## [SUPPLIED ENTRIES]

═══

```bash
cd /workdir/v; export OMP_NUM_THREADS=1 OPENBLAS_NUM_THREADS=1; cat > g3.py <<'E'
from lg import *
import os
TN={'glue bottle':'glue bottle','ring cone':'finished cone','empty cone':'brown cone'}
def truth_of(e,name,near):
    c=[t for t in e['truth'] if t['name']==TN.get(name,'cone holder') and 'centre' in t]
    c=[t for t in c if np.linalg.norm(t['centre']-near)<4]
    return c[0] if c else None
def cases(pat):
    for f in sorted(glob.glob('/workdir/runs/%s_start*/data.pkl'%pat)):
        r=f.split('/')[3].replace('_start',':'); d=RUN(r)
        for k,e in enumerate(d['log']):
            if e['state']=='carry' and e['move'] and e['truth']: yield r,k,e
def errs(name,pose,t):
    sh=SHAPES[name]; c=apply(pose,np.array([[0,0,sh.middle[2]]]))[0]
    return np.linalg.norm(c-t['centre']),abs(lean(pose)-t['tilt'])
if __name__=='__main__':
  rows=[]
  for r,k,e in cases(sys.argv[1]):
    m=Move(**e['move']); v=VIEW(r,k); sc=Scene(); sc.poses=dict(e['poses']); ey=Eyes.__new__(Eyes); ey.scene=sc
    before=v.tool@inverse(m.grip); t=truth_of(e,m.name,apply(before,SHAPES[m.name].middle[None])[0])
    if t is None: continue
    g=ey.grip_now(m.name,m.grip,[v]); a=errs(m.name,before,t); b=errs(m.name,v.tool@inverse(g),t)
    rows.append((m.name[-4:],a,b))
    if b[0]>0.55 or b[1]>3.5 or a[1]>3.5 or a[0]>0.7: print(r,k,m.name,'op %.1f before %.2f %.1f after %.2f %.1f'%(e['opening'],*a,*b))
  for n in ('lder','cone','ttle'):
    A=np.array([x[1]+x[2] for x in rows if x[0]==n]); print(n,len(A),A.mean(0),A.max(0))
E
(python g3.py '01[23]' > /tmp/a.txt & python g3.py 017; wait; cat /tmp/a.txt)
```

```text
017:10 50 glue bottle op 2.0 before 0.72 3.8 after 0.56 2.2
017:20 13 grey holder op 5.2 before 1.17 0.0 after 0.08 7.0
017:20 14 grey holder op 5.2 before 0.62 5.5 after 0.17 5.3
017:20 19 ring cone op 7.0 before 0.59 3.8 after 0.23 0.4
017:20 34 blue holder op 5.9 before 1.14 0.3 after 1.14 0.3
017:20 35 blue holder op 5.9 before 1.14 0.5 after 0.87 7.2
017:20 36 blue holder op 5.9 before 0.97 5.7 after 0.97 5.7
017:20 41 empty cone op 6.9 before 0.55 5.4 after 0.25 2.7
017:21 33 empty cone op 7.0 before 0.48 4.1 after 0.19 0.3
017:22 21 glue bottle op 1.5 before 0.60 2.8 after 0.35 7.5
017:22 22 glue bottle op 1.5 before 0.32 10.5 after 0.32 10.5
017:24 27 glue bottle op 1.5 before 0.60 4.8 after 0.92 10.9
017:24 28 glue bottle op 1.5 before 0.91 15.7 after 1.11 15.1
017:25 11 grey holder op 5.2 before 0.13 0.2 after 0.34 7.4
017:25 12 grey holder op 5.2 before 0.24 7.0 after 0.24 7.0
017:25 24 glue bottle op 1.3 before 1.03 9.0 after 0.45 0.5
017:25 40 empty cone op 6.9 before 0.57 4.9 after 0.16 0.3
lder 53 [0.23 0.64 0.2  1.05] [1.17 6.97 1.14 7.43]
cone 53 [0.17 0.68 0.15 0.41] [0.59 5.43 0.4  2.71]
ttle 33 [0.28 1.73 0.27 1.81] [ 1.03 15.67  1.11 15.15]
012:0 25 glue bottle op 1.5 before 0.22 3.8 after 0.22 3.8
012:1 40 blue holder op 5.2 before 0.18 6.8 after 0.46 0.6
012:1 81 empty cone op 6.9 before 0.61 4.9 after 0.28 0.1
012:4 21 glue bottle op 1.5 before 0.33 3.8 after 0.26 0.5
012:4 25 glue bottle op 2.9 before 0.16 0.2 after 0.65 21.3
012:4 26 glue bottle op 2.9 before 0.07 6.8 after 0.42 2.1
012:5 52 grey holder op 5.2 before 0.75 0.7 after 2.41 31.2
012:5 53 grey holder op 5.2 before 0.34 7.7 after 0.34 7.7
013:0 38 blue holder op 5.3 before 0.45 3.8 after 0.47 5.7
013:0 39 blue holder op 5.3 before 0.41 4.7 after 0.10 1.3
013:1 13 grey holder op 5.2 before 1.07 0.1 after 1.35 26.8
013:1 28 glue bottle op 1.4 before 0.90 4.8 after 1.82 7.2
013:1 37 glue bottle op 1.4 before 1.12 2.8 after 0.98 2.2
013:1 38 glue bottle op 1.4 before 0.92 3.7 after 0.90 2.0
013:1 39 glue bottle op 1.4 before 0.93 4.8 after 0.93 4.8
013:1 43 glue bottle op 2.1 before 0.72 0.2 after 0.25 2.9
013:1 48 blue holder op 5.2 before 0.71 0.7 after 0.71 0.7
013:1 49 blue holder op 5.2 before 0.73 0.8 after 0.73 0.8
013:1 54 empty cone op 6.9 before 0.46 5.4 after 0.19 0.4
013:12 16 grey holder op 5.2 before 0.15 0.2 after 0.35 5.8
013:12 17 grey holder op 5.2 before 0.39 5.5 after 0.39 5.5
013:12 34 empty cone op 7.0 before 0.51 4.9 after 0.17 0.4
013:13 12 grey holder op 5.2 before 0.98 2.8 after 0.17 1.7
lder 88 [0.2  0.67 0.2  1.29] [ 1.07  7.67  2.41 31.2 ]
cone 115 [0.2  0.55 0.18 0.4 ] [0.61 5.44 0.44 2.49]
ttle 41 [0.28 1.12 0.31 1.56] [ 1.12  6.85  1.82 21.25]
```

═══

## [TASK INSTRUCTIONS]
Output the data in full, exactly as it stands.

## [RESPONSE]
```bash
cd /workdir/v; export OMP_NUM_THREADS=1 OPENBLAS_NUM_THREADS=1; cat > g3.py <<'E'
from lg import *
import os
TN={'glue bottle':'glue bottle','ring cone':'finished cone','empty cone':'brown cone'}
def truth_of(e,name,near):
    c=[t for t in e['truth'] if t['name']==TN.get(name,'cone holder') and 'centre' in t]
    c=[t for t in c if np.linalg.norm(t['centre']-near)<4]
    return c[0] if c else None
def cases(pat):
    for f in sorted(glob.glob('/workdir/runs/%s_start*/data.pkl'%pat)):
        r=f.split('/')[3].replace('_start',':'); d=RUN(r)
        for k,e in enumerate(d['log']):
            if e['state']=='carry' and e['move'] and e['truth']: yield r,k,e
def errs(name,pose,t):
    sh=SHAPES[name]; c=apply(pose,np.array([[0,0,sh.middle[2]]]))[0]
    return np.linalg.norm(c-t['centre']),abs(lean(pose)-t['tilt'])
if __name__=='__main__':
  rows=[]
  for r,k,e in cases(sys.argv[1]):
    m=Move(**e['move']); v=VIEW(r,k); sc=Scene(); sc.poses=dict(e['poses']); ey=Eyes.__new__(Eyes); ey.scene=sc
    before=v.tool@inverse(m.grip); t=truth_of(e,m.name,apply(before,SHAPES[m.name].middle[None])[0])
    if t is None: continue
    g=ey.grip_now(m.name,m.grip,[v]); a=errs(m.name,before,t); b=errs(m.name,v.tool@inverse(g),t)
    rows.append((m.name[-4:],a,b))
    if b[0]>0.55 or b[1]>3.5 or a[1]>3.5 or a[0]>0.7: print(r,k,m.name,'op %.1f before %.2f %.1f after %.2f %.1f'%(e['opening'],*a,*b))
  for n in ('lder','cone','ttle'):
    A=np.array([x[1]+x[2] for x in rows if x[0]==n]); print(n,len(A),A.mean(0),A.max(0))
E
(python g3.py '01[23]' > /tmp/a.txt & python g3.py 017; wait; cat /tmp/a.txt)
```

```text
017:10 50 glue bottle op 2.0 before 0.72 3.8 after 0.56 2.2
017:20 13 grey holder op 5.2 before 1.17 0.0 after 0.08 7.0
017:20 14 grey holder op 5.2 before 0.62 5.5 after 0.17 5.3
017:20 19 ring cone op 7.0 before 0.59 3.8 after 0.23 0.4
017:20 34 blue holder op 5.9 before 1.14 0.3 after 1.14 0.3
017:20 35 blue holder op 5.9 before 1.14 0.5 after 0.87 7.2
017:20 36 blue holder op 5.9 before 0.97 5.7 after 0.97 5.7
017:20 41 empty cone op 6.9 before 0.55 5.4 after 0.25 2.7
017:21 33 empty cone op 7.0 before 0.48 4.1 after 0.19 0.3
017:22 21 glue bottle op 1.5 before 0.60 2.8 after 0.35 7.5
017:22 22 glue bottle op 1.5 before 0.32 10.5 after 0.32 10.5
017:24 27 glue bottle op 1.5 before 0.60 4.8 after 0.92 10.9
017:24 28 glue bottle op 1.5 before 0.91 15.7 after 1.11 15.1
017:25 11 grey holder op 5.2 before 0.13 0.2 after 0.34 7.4
017:25 12 grey holder op 5.2 before 0.24 7.0 after 0.24 7.0
017:25 24 glue bottle op 1.3 before 1.03 9.0 after 0.45 0.5
017:25 40 empty cone op 6.9 before 0.57 4.9 after 0.16 0.3
lder 53 [0.23 0.64 0.2  1.05] [1.17 6.97 1.14 7.43]
cone 53 [0.17 0.68 0.15 0.41] [0.59 5.43 0.4  2.71]
ttle 33 [0.28 1.73 0.27 1.81] [ 1.03 15.67  1.11 15.15]
012:0 25 glue bottle op 1.5 before 0.22 3.8 after 0.22 3.8
012:1 40 blue holder op 5.2 before 0.18 6.8 after 0.46 0.6
012:1 81 empty cone op 6.9 before 0.61 4.9 after 0.28 0.1
012:4 21 glue bottle op 1.5 before 0.33 3.8 after 0.26 0.5
012:4 25 glue bottle op 2.9 before 0.16 0.2 after 0.65 21.3
012:4 26 glue bottle op 2.9 before 0.07 6.8 after 0.42 2.1
012:5 52 grey holder op 5.2 before 0.75 0.7 after 2.41 31.2
012:5 53 grey holder op 5.2 before 0.34 7.7 after 0.34 7.7
013:0 38 blue holder op 5.3 before 0.45 3.8 after 0.47 5.7
013:0 39 blue holder op 5.3 before 0.41 4.7 after 0.10 1.3
013:1 13 grey holder op 5.2 before 1.07 0.1 after 1.35 26.8
013:1 28 glue bottle op 1.4 before 0.90 4.8 after 1.82 7.2
013:1 37 glue bottle op 1.4 before 1.12 2.8 after 0.98 2.2
013:1 38 glue bottle op 1.4 before 0.92 3.7 after 0.90 2.0
013:1 39 glue bottle op 1.4 before 0.93 4.8 after 0.93 4.8
013:1 43 glue bottle op 2.1 before 0.72 0.2 after 0.25 2.9
013:1 48 blue holder op 5.2 before 0.71 0.7 after 0.71 0.7
013:1 49 blue holder op 5.2 before 0.73 0.8 after 0.73 0.8
013:1 54 empty cone op 6.9 before 0.46 5.4 after 0.19 0.4
013:12 16 grey holder op 5.2 before 0.15 0.2 after 0.35 5.8
013:12 17 grey holder op 5.2 before 0.39 5.5 after 0.39 5.5
013:12 34 empty cone op 7.0 before 0.51 4.9 after 0.17 0.4
013:13 12 grey holder op 5.2 before 0.98 2.8 after 0.17 1.7
lder 88 [0.2  0.67 0.2  1.29] [ 1.07  7.67  2.41 31.2 ]
cone 115 [0.2  0.55 0.18 0.4 ] [0.61 5.44 0.44 2.49]
ttle 41 [0.28 1.12 0.31 1.56] [ 1.12  6.85  1.82 21.25]
```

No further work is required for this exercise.